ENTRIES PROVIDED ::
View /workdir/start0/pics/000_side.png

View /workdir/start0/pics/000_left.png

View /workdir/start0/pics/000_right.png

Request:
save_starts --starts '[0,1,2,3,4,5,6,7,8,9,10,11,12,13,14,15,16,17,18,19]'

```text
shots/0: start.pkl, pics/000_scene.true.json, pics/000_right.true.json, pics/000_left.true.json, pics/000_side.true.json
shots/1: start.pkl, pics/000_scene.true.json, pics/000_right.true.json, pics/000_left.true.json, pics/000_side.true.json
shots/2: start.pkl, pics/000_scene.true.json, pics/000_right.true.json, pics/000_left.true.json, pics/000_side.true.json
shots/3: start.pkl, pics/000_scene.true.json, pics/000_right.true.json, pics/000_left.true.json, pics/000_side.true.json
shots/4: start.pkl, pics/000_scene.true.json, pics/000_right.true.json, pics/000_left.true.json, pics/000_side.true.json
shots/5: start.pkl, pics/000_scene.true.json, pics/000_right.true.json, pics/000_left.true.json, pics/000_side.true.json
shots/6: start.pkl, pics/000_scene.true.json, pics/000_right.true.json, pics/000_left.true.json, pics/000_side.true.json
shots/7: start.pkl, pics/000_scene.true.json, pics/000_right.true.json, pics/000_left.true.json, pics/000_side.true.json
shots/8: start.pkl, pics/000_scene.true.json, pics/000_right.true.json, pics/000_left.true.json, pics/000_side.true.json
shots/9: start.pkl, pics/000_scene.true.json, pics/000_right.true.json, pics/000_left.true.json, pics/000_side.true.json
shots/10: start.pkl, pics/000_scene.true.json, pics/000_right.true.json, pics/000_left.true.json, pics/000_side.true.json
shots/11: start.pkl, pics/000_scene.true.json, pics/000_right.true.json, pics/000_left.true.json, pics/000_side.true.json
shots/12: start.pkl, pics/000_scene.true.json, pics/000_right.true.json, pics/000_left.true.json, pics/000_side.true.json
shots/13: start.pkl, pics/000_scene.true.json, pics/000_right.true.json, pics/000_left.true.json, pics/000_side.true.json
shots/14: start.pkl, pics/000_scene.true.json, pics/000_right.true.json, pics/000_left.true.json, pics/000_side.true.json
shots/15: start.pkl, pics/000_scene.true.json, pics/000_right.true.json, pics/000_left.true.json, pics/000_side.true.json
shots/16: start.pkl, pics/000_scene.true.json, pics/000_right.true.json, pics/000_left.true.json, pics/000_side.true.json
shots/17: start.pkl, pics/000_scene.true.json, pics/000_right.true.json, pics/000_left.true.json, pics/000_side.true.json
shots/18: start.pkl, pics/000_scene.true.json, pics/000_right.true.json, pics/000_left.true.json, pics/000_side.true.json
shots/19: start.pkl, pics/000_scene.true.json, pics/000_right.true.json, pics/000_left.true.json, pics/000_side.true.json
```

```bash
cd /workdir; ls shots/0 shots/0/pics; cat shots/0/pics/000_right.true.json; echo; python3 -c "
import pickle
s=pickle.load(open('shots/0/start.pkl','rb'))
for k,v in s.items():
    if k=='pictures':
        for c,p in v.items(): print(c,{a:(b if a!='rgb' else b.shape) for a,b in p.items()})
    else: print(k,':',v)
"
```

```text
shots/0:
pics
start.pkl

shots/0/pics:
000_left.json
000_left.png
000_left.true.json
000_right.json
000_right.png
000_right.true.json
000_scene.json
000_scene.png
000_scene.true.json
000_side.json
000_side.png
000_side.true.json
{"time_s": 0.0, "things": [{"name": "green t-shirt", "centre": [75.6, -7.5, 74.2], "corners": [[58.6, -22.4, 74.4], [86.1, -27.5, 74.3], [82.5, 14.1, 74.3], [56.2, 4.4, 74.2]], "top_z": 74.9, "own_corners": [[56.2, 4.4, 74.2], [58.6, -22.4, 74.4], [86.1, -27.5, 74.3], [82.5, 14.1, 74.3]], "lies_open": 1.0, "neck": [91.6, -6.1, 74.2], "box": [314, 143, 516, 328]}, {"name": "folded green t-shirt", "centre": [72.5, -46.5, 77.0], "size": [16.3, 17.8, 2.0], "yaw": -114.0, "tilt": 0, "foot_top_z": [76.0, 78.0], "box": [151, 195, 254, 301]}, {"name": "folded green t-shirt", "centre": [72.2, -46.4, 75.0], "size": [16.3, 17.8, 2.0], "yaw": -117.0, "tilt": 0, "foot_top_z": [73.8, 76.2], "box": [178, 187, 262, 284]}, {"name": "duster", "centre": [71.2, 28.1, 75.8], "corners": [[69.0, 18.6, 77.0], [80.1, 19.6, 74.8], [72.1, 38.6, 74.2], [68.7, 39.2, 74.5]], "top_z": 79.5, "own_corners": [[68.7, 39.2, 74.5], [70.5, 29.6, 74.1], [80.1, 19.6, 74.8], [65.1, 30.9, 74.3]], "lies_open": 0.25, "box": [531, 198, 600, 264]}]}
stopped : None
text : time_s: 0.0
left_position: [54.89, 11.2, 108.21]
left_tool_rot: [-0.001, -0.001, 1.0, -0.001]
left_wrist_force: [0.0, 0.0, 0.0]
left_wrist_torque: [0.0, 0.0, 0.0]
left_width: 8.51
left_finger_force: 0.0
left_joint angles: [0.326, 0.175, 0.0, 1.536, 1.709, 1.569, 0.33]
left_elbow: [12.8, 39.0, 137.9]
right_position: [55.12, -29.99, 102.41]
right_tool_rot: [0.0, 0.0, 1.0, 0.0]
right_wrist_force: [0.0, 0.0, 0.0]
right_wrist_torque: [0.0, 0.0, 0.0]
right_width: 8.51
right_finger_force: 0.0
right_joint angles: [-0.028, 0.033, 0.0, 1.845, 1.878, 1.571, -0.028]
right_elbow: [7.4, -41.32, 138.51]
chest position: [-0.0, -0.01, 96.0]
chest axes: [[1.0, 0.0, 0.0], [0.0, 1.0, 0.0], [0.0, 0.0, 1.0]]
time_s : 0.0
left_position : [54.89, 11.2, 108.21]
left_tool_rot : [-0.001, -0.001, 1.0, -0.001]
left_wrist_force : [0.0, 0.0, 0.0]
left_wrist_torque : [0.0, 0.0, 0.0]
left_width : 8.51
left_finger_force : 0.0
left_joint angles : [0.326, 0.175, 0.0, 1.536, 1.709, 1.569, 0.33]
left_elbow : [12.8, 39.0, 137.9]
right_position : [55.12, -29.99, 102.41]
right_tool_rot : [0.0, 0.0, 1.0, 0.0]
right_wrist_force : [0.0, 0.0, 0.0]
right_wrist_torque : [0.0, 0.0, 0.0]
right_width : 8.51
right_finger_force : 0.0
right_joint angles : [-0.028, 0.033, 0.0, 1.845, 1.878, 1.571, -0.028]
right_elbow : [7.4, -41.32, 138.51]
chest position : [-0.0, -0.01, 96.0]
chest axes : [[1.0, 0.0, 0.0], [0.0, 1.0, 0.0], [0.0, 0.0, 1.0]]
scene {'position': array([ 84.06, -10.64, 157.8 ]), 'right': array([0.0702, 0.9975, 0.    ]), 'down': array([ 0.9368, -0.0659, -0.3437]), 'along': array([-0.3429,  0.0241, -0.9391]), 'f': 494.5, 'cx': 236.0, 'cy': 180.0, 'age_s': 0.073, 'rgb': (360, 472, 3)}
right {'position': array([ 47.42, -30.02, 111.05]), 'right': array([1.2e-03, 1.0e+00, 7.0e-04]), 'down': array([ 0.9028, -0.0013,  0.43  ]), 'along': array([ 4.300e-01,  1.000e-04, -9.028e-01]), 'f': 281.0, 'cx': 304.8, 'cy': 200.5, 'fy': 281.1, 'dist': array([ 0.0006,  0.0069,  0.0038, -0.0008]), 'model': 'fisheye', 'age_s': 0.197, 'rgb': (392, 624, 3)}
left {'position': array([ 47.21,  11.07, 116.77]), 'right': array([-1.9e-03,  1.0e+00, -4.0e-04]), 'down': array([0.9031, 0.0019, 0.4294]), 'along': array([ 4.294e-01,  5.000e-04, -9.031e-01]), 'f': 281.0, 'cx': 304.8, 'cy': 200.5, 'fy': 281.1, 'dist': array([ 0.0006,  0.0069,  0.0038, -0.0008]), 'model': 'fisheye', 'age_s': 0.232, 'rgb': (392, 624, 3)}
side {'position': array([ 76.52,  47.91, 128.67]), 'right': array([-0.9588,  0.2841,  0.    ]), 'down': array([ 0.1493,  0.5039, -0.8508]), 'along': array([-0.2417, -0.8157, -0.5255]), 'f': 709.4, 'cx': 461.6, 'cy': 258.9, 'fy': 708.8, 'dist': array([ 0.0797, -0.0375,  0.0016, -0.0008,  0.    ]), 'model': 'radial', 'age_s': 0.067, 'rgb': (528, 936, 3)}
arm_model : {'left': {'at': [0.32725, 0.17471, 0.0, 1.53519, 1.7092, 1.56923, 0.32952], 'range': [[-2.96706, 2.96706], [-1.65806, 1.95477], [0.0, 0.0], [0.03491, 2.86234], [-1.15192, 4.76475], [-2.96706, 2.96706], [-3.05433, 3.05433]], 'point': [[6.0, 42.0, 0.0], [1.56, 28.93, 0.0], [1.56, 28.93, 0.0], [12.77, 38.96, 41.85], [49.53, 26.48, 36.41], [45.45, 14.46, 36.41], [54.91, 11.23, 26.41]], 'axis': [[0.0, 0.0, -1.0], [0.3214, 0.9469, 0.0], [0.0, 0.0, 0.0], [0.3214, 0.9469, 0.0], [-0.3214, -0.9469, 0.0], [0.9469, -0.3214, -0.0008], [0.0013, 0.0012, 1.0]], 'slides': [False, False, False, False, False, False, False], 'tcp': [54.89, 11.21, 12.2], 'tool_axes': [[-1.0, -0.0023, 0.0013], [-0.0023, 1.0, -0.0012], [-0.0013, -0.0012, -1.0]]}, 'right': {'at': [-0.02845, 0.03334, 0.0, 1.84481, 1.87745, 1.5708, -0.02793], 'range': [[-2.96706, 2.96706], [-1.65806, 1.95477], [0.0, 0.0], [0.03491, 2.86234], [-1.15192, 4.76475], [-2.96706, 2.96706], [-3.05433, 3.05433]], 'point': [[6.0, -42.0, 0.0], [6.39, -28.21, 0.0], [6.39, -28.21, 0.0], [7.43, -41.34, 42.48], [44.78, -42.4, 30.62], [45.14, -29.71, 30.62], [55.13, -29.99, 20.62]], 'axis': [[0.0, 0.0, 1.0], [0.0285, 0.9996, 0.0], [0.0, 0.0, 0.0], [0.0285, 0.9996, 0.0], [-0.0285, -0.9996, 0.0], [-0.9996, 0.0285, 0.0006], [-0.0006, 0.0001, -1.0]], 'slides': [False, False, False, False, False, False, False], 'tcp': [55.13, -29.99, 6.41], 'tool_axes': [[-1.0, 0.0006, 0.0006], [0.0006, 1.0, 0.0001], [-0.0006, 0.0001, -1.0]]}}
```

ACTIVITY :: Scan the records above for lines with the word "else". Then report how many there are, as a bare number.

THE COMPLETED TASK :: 2